I had dropped out of high school before Don Quixote was assigned reading, and until this very day knew the story only indirectly from pop-cultural references. But investigating it now reveals further parallels to my life. His passion for romantic adventure derived from reading books, and I too was a compulsively voracious boyhood reader of adventure stories (my first addiction). Mental illness characterized his pre-quest home-life, as did mine (my father finally being permanently institutionalized when I was a teen). His venture into the world as a “knight errant” was akin to my own adventuring abroad by thumb from early adolescence, first in my home region then through all the continental states as a homeless alcoholic drifter sleeping rough.  
Maybe, in funhouse-mirror irony, a kind-of inverted narcissism, I am the only one who perceives me in this way. Except that, most painfully, Don Quixote’s life-long existence as a figure of ridicule parallels my own experience on the world stage: from continual belittlement by leftist narrative-spinners for over thirty years, to being characterized as a “crackpot bigot” in the official ruling of a federal judge, to being targeted for special mockery on national television by both John Oliver and Jon Stewart – agreeing to appear with the latter on The Daily Show for a segment specifically about me (which I did purposefully to give the left a non-violent way to vent hostility toward me as an alternative to the literal assassination I believed might occur due to the level of hatred I then faced – a strategic “tilting at windmills”).

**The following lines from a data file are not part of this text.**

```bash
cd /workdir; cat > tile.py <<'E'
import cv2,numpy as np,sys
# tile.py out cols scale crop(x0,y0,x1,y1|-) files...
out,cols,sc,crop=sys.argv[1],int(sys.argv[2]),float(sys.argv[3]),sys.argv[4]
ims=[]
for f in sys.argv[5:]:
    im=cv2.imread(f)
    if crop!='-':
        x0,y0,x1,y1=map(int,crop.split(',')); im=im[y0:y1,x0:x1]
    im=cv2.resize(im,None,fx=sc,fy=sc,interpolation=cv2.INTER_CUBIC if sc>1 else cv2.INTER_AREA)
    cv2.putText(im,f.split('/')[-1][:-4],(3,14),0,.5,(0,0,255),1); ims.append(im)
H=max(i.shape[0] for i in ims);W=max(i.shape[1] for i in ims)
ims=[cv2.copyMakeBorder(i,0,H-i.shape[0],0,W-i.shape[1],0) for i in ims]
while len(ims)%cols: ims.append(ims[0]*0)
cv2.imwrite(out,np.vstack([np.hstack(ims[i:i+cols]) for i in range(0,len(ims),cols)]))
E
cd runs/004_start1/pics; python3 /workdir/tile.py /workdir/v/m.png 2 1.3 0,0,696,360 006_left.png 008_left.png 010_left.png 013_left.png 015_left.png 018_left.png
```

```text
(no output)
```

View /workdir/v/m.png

Writing this article is itself a (minor) act of running “where the brave dare not go” (all glory to God for any good thing in me). I know I am making myself vulnerable to my enemies by these admissions – and will again be slashed with vitriolic sarcasm as deeply as they can drive the blades. But like Mitchell in his sublime performance explaining the Impossible Dream to the skeptical prostitute Dulcinea del Toboso, I am impervious to their contempt because my vision is filled with the true “unreachable star” – the Star of Bethlehem – which leads every sincere seeker to the reachable, touchable Savior of Mankind, the bright Morning Star of Revelation 22:16, who Himself endured scars and mockery for us from a half-blind world that sees both our faith, and Christian chivalry itself, as foolishness.  
Jesus Christ, Yeshua Hamashiach, transforms the Impossible Dream into our Certain Salvation, and as a knight bearing His mark on my shield, I will never be ashamed of His Gospel nor fear the scorn of His enemies.